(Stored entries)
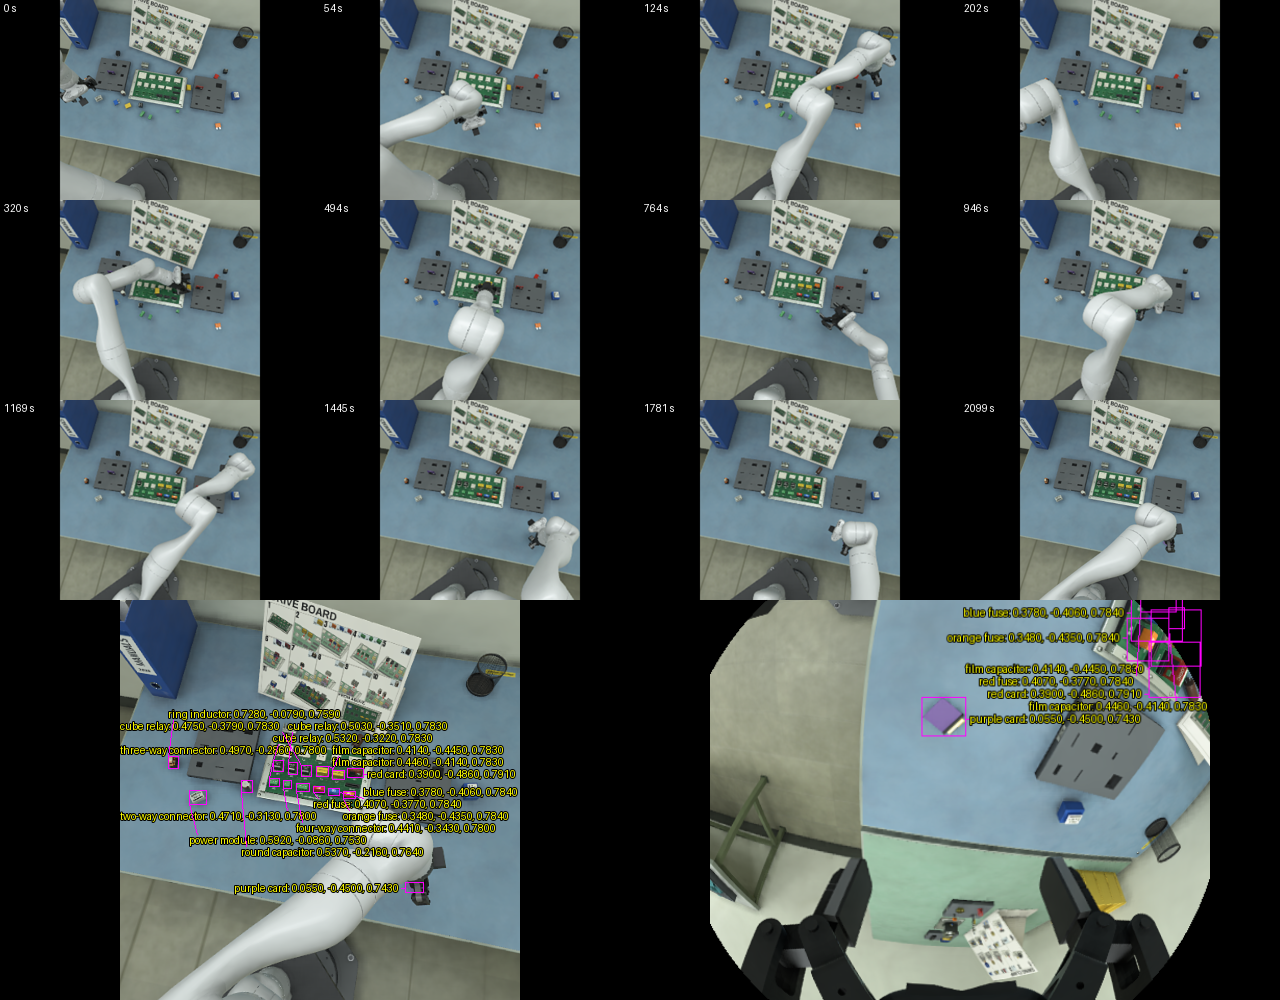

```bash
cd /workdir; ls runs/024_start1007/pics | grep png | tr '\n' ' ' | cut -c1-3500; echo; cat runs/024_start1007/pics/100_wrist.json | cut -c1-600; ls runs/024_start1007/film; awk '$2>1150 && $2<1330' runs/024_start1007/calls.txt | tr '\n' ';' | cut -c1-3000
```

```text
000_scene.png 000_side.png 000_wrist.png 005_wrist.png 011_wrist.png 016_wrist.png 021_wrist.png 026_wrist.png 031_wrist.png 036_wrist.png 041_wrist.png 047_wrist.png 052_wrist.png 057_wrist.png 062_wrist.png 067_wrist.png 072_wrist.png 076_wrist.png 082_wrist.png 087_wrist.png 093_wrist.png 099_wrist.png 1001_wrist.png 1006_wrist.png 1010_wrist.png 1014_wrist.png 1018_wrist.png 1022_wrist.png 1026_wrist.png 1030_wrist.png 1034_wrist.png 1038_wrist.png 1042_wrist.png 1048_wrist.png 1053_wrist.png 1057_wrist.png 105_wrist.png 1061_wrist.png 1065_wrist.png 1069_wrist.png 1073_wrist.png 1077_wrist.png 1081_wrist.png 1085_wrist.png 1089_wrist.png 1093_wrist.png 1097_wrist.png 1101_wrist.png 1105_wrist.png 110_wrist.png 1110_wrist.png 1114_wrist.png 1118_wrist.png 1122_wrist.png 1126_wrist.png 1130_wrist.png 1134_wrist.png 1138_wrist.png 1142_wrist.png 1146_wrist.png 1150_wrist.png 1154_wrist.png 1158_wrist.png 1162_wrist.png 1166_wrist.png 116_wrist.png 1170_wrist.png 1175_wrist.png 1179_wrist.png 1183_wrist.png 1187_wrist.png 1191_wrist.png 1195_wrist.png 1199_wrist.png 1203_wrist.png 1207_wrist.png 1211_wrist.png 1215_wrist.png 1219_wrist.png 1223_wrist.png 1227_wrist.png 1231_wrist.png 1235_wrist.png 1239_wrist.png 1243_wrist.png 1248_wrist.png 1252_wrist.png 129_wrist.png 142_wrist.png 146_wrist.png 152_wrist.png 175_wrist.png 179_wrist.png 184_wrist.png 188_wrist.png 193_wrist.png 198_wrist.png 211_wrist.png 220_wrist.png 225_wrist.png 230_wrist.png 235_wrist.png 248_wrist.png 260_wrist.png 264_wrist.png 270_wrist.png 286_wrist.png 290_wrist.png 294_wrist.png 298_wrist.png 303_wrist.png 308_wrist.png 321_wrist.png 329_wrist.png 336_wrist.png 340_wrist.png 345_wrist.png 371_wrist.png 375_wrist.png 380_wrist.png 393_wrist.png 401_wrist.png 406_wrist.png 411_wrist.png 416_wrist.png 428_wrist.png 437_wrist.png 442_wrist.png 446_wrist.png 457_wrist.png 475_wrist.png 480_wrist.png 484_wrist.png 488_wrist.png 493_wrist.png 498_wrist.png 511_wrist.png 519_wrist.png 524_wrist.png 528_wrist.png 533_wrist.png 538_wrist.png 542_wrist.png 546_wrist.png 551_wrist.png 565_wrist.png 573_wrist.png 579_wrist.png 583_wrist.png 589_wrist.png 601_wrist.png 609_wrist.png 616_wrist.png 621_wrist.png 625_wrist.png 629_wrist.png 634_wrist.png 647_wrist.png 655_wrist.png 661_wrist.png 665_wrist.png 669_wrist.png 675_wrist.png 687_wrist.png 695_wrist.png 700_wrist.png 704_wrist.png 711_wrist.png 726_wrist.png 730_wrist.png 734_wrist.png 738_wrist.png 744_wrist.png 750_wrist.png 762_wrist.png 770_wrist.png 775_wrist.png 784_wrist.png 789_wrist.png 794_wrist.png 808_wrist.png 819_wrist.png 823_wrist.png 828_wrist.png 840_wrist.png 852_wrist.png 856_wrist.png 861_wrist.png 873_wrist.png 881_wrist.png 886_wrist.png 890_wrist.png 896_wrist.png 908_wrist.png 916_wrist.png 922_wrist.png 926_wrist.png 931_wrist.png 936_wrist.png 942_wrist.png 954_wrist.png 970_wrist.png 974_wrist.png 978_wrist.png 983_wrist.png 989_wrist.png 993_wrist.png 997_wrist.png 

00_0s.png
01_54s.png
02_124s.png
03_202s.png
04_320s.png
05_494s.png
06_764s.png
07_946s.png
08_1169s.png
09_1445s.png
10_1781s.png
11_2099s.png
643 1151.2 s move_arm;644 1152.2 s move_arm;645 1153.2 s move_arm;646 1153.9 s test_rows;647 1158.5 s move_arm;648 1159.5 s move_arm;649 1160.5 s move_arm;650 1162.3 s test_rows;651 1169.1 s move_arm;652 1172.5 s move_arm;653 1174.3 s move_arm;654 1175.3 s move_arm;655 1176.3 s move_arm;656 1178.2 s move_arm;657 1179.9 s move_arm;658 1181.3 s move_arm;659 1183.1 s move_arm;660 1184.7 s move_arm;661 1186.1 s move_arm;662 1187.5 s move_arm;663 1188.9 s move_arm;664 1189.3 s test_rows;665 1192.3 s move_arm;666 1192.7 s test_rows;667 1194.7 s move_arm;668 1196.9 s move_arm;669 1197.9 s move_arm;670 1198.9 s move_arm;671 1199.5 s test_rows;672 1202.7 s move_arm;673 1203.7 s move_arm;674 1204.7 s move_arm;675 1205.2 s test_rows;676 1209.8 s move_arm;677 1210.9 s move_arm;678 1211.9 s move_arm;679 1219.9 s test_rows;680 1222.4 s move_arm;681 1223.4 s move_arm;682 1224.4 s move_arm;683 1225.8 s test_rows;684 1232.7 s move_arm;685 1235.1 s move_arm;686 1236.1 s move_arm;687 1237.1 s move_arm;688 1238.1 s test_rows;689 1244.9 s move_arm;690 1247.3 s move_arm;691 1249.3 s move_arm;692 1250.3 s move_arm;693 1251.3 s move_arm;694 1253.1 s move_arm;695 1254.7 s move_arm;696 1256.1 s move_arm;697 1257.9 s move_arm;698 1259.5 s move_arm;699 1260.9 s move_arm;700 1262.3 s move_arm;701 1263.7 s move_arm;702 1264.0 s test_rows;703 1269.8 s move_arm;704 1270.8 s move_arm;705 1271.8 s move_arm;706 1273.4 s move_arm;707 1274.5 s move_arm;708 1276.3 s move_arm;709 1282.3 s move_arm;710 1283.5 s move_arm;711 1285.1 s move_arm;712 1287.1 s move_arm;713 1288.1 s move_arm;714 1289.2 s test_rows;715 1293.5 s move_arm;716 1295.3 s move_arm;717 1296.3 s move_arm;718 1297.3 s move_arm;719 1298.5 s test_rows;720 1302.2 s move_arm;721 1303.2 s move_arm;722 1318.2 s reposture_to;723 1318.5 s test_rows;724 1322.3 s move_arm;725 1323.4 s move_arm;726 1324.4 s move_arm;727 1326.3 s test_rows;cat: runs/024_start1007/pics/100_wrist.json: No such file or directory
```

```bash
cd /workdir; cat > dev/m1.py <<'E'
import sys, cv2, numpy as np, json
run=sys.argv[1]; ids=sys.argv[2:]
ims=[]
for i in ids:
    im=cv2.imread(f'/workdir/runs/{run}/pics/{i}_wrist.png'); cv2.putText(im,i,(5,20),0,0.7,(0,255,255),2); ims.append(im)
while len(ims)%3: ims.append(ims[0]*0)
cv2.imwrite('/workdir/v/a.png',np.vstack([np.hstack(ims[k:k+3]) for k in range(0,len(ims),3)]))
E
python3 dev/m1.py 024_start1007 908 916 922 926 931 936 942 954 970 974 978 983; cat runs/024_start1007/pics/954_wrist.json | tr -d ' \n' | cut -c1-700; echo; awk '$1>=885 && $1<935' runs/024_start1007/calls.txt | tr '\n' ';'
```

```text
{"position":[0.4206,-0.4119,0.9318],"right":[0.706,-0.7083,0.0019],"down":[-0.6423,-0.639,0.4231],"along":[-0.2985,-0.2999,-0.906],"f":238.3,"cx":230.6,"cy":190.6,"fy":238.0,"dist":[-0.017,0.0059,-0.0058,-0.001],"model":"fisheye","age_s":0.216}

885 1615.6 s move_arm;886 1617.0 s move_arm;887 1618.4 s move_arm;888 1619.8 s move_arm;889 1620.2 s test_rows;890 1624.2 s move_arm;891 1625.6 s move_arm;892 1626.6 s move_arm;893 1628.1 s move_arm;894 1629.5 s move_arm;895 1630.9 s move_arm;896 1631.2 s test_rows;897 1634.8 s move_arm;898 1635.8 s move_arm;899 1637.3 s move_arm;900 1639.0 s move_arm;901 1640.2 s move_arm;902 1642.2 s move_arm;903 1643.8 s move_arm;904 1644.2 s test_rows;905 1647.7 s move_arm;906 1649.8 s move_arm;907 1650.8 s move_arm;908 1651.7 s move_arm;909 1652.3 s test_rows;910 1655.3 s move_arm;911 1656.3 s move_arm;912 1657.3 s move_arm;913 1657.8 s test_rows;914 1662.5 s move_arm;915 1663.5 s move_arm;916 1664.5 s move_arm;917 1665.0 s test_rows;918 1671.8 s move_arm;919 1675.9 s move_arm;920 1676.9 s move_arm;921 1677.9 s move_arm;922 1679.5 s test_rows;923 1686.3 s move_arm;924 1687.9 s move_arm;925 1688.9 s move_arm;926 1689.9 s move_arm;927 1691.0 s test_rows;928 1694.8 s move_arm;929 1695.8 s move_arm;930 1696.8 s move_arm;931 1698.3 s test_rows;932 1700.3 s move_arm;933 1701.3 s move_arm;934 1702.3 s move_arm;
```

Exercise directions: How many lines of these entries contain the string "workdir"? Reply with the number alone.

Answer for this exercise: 4